Gastronomically, this set the tone for the weekend. I subsisted on almost nothing but sugar, fat, and white flour for the next 48 hours. I knew the bridal shower was going to be trouble when Marika and Saxton’s neighbor (who threw the party) sent me out to help her daughter pick up NINETY scones and FOUR DOZEN éclairs. Forty people were coming to the shower. And the tables were already groaning under tiers of assorted cookies and sweets. The shower was a beautiful success, but we and the host family were all dying for salad and protein by the end. We spent the evening lolling on the couches amid the heaps of presents, somehow still drinking champagne with our Greek salads and some leftover rice and beans.

So as it turned out, Mr. G. was happy to learn, there was no bachelorette carousing at all. Marika and I may have gotten a little wanton among the discount designer jeans at Loehman’s, a cheapskate’s heaven which just opened about a block from my old apartment. (Guess what else opened a block from my old apartment? A new Jacques Torres chocolaterie. Given that his chocolate factory, where you can watch them actually making the chocolate, is across the street from my former office, this could have been deadly indeed.) Anyway, I came home with two pairs of Chip and Pepper jeans for the absurdly reasonable sum of $71.98. (Okay, this was partly because the sales clerk wasn’t paying attention and charged the second as a pair of lacy undies. And I was talking to my brother and didn’t notice until later that I’d signed for less than I was expecting to. I’m not really experiencing all that much guilt about not having done the honest thing in taking them back to correct the error. Had it been a little store with a direct connection to the designer, I would have done. As it is, well, we all made a mistake, and I scored a nearly free pair of jeans that come with a tag proclaiming that I have a sexy bum. Moreover, I’ll be back for more. I dread shopping for pants, and this experience was painless as can be, even after my anti-svelte sins of the prior day. (All that butter just lubricates the food so it doesn’t stick to your hips, right?)

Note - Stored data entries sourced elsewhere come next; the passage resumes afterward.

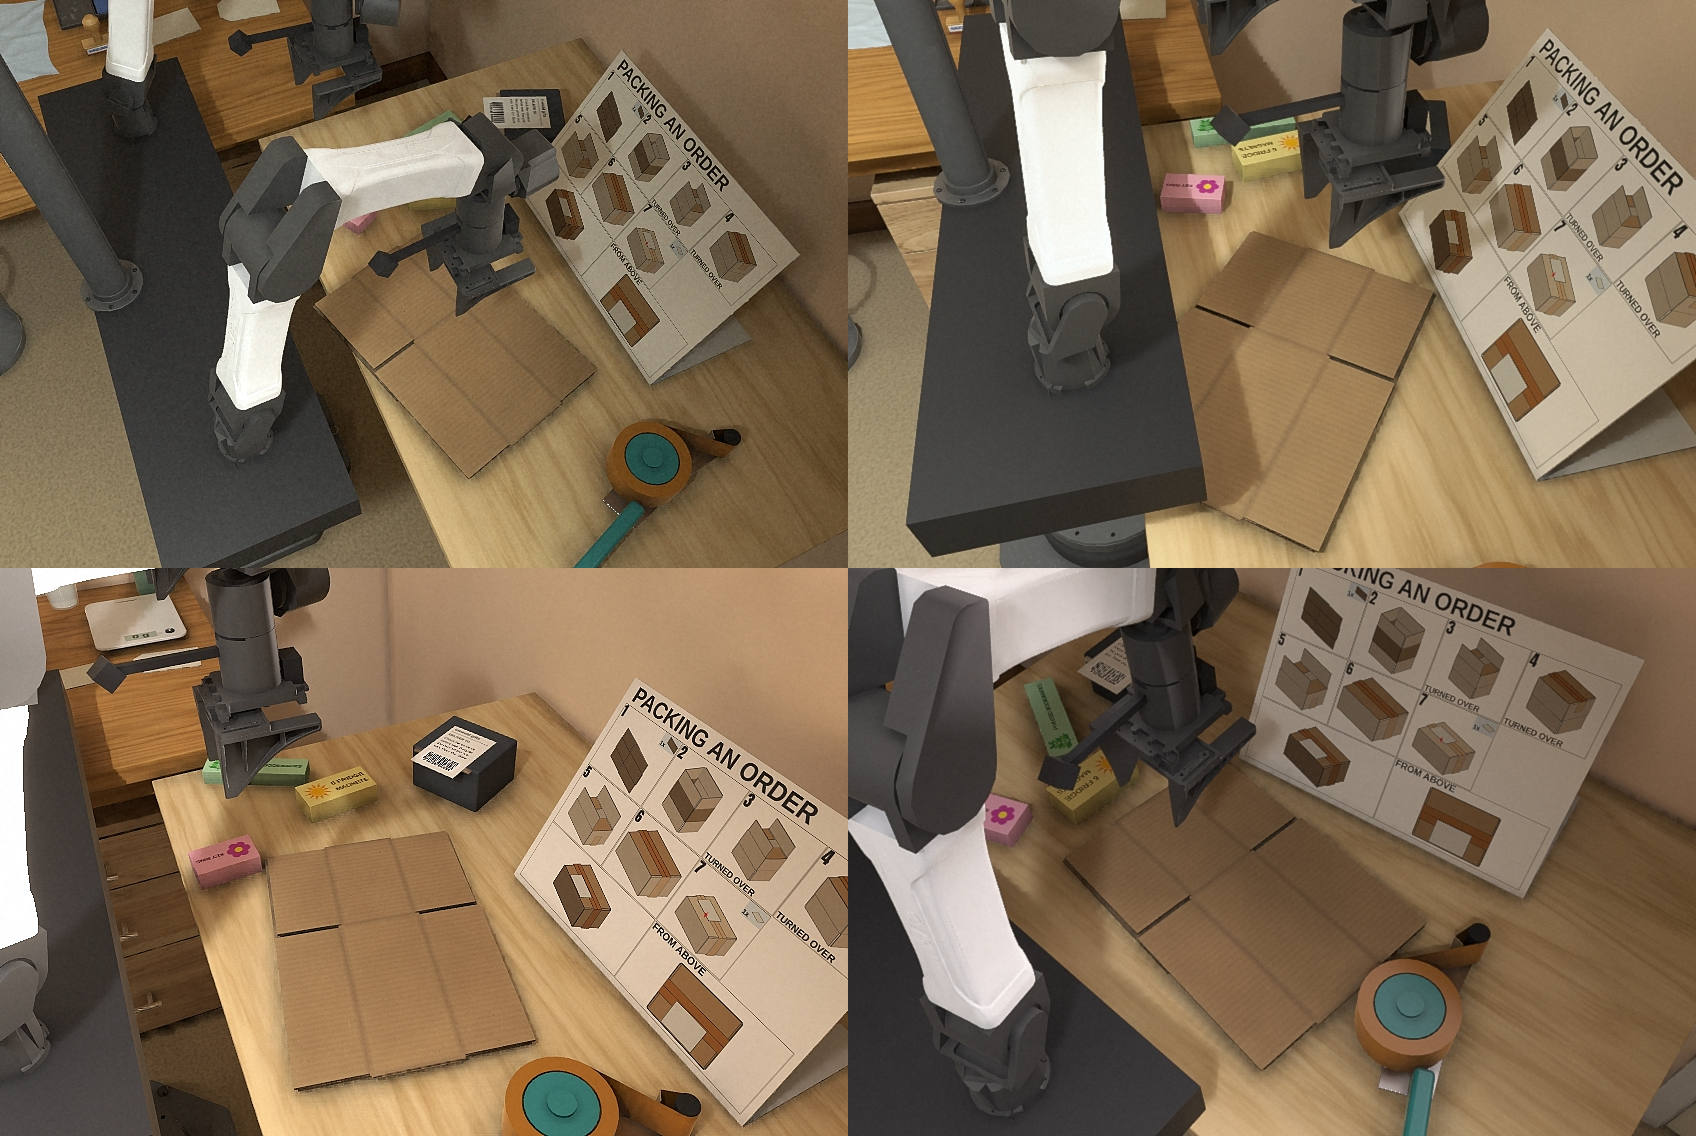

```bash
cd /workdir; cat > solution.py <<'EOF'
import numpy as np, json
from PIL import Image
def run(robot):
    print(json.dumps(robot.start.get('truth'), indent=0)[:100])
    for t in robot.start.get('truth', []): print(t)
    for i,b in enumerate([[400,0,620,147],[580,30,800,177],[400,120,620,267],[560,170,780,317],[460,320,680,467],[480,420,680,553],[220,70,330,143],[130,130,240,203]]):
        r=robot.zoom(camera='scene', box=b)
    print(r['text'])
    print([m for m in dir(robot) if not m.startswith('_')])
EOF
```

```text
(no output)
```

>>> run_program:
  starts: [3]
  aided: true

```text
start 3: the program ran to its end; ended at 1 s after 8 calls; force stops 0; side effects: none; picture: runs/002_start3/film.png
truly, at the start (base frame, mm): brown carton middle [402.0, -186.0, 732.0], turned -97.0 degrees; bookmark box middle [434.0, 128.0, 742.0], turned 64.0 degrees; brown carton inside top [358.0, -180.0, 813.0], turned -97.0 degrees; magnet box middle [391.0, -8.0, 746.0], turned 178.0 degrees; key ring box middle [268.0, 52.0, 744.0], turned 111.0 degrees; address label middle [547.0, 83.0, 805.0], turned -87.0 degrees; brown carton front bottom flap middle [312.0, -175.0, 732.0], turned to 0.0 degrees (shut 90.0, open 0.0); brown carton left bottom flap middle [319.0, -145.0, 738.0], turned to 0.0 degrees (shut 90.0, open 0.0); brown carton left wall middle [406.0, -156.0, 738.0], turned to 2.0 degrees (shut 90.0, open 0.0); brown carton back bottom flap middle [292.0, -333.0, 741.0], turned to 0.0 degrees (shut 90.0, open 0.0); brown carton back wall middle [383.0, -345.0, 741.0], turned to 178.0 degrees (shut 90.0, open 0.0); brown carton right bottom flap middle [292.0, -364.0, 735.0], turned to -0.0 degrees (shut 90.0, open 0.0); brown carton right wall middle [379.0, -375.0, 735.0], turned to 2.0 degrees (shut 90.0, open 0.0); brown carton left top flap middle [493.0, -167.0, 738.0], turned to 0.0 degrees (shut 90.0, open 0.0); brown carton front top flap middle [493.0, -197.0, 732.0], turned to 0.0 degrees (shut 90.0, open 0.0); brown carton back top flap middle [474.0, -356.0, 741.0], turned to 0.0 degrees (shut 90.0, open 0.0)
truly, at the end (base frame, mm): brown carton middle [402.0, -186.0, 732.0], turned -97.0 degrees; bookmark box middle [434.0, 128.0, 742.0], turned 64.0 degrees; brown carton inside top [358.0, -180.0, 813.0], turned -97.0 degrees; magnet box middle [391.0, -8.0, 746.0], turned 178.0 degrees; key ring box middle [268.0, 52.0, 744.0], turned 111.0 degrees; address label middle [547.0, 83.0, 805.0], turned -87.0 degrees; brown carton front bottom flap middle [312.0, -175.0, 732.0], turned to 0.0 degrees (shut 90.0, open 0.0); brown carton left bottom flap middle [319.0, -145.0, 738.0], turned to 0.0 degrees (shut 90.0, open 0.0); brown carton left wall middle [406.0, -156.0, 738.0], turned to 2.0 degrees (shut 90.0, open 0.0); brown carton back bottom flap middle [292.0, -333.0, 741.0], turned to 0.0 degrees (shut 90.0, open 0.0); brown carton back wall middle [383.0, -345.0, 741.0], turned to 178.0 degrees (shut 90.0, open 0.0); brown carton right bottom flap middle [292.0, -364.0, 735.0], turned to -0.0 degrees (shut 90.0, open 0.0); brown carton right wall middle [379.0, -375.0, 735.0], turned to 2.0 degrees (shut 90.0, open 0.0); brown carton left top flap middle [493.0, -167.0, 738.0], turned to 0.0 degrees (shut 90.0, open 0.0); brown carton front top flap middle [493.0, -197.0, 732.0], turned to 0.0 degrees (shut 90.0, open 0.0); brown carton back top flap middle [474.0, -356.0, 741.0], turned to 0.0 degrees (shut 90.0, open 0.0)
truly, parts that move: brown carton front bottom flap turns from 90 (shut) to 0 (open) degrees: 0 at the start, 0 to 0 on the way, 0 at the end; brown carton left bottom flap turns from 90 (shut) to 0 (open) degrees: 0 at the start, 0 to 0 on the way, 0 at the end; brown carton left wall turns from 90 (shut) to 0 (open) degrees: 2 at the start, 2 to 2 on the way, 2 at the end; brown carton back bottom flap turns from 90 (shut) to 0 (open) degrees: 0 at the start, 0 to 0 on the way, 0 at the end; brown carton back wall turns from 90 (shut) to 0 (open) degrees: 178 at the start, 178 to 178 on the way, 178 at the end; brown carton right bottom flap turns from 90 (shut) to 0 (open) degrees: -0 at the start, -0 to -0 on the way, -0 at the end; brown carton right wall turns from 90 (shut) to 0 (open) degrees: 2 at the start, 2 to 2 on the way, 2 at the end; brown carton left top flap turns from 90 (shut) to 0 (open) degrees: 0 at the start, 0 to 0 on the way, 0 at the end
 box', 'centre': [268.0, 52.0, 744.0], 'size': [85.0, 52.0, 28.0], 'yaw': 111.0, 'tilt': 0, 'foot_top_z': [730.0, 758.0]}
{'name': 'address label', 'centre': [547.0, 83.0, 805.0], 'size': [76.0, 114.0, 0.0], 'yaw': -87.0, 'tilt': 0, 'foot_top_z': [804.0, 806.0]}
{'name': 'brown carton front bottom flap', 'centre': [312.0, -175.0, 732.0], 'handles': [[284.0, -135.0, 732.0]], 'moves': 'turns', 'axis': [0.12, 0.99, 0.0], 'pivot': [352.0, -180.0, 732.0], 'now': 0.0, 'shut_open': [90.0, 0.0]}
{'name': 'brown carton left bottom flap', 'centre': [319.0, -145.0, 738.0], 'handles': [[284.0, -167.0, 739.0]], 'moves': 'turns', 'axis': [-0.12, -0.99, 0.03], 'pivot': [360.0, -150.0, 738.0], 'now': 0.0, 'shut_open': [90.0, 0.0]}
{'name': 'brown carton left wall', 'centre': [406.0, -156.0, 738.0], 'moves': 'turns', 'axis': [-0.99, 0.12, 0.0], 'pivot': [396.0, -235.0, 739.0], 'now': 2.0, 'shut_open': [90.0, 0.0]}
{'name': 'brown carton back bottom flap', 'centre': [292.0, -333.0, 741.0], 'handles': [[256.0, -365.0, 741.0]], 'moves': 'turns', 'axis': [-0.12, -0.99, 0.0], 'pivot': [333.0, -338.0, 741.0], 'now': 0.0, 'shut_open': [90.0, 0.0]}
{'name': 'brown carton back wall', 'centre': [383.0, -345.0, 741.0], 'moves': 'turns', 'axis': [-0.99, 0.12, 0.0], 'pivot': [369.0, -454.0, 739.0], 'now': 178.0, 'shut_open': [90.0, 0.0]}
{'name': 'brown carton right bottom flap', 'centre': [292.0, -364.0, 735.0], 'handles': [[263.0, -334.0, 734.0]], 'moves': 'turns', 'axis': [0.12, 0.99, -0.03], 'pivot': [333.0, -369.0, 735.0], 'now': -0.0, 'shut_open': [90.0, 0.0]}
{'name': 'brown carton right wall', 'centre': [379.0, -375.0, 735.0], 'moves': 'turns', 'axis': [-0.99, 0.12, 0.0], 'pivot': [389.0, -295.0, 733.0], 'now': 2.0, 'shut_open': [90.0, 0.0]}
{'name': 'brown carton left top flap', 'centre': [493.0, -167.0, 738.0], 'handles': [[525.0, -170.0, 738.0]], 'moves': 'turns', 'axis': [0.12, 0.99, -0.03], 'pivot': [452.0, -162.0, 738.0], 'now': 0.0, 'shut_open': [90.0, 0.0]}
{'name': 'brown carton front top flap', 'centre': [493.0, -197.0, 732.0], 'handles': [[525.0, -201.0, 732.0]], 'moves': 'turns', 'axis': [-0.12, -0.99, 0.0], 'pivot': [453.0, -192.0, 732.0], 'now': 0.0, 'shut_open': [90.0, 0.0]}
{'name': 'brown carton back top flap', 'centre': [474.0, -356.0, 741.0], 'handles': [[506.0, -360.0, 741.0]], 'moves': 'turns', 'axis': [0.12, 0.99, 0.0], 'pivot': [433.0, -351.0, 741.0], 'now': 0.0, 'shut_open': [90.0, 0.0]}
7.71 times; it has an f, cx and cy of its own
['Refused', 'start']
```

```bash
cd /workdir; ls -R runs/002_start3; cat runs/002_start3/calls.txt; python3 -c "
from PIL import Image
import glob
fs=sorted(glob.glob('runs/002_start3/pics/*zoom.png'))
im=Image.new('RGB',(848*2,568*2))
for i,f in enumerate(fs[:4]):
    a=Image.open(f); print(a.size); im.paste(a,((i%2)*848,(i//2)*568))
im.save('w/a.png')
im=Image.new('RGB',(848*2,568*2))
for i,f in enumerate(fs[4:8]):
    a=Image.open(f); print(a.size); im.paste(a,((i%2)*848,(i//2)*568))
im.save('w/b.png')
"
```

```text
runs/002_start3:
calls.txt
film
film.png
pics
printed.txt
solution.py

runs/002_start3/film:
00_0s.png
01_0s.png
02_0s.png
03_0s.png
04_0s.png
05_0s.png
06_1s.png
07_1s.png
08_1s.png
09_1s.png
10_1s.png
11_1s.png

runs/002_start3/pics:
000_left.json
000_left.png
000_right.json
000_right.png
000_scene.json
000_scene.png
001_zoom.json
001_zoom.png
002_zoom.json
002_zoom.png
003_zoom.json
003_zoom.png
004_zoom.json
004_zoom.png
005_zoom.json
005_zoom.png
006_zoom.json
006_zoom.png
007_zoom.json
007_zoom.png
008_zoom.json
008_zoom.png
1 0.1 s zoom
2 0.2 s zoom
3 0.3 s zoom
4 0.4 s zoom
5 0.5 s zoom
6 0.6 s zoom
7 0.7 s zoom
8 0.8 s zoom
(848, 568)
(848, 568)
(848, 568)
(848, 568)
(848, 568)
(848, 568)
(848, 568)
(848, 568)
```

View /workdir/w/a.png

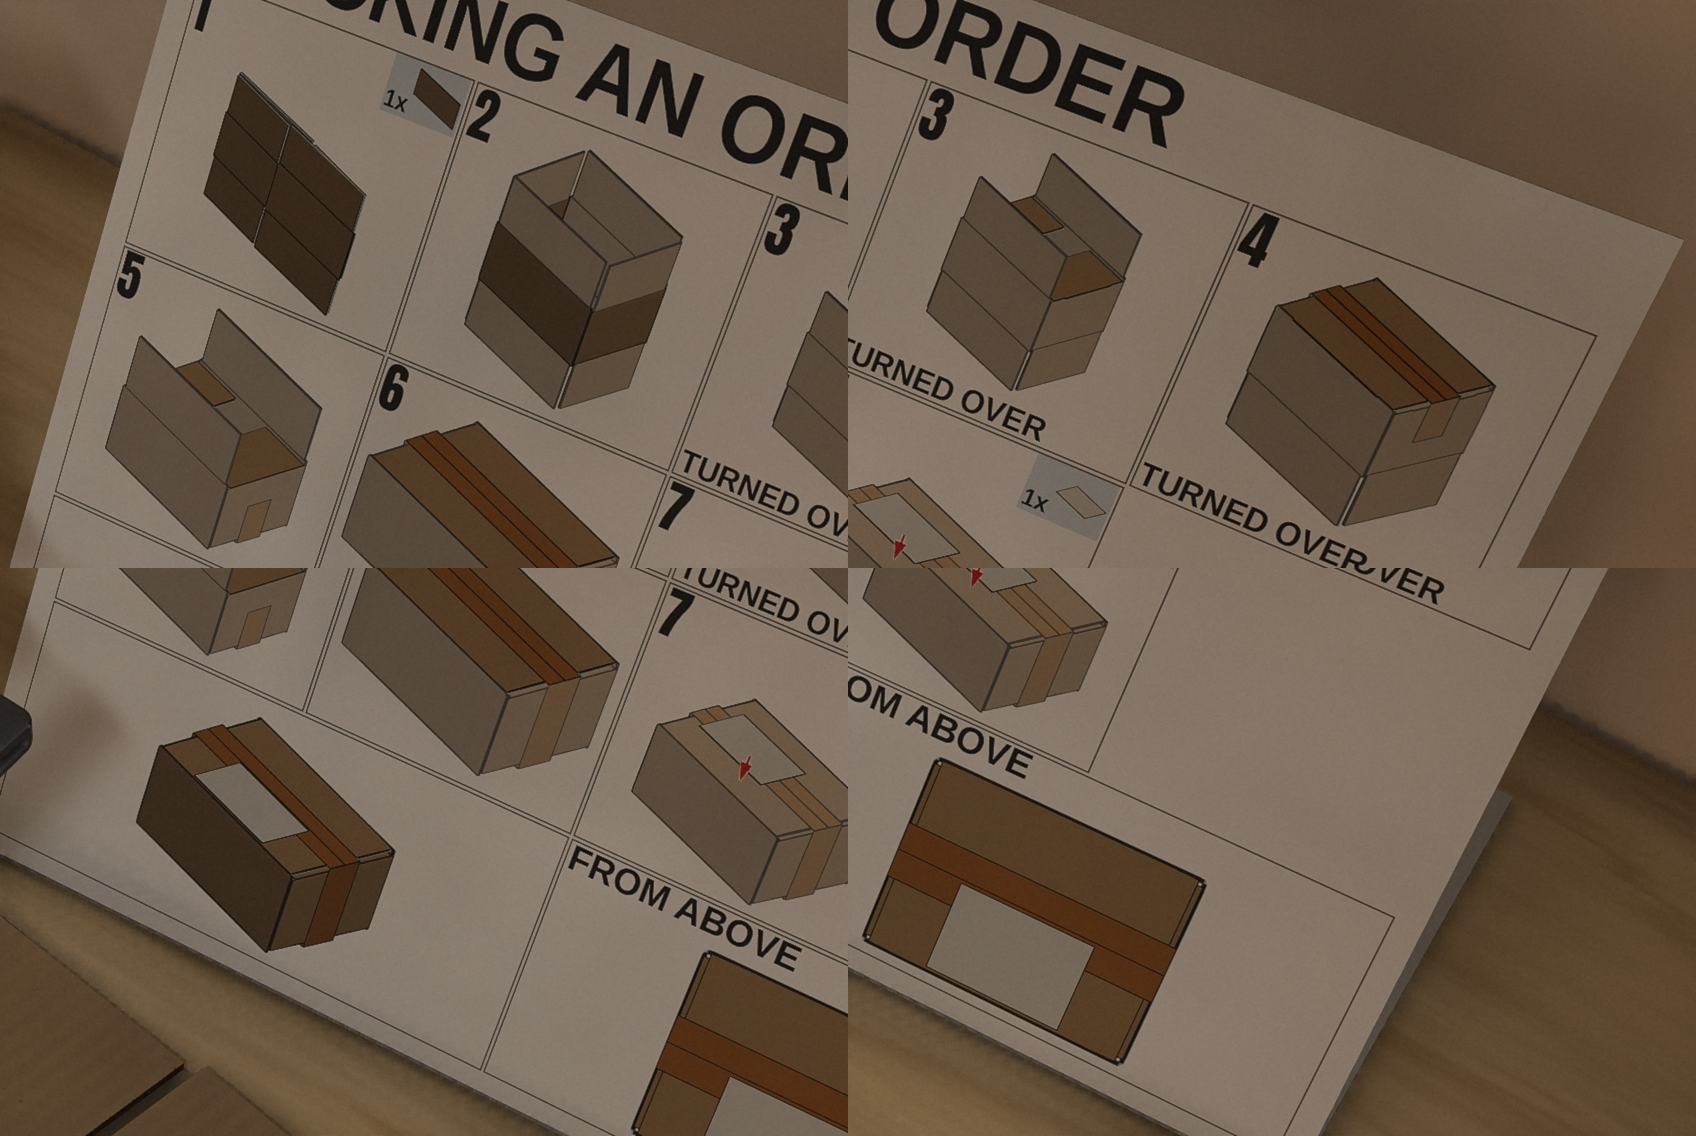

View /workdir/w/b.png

I was a prize idiot on the way home. I decided, after the incident with the jeans, that I could afford a cab to the airport rather than the A train. (The cab nearly didn’t make it. It stalled regularly in the slow traffic, and my eyes were smarting from the smell of roasting clutch by the time we reached JFK almost an hour later.) I forgot which airline was supposed to fly me to Seattle at 4:30. This meant I had to negotiate the warren of TSA checkpoints going from terminal to terminal. At one point the arrows directed me down a series of deserted hallways, across a parking lot, up a sketchy back stairway, and into a wall. I retraced my steps and found another route. This one brought me sidelong into an empty maze of cordons for the security queue. Happily, I could see the Delta self-check-in area just on the other side. But a fellow in a uniform told me firmly that I could not simply duck under one of his black seatbelty barriers. I’d have to go around. Later I spent half an hour waiting in line for a cold and greasy slab of pizza (you won’t believe me, but this really was the least of available evils), and then found I didn’t actually have a seat on the plane. Only due to the lateness of a connecting flight did I eventually manage to board. (Sorry, would-have-been Norfolk-JFK-Seattle travellers. I appreciate your sacrifice, even though no one asked you.) And then, you know, six hours crammed in with the sweaties and wealth philosophers nine inches from the toilets. By the time I got off in Seattle I was so dazed that I wandered straight into the men’s bathroom. Didn’t even realize my mistake until there was a dude of the masculine persuasion using the sink next to mine and giving me a disapproving look. Scared a fellow on his way in, too. Oh well.

There was knitting accomplished on this trip. I’ll show you soon. Oh, and Theft, by Peter Carey? Great book. I pretty much snorted it like 288 pages of literary drugs. I inhaled it so fast I had to buy Ian McEwan’s Atonement in the airport on the way home, movie poster jacket and all.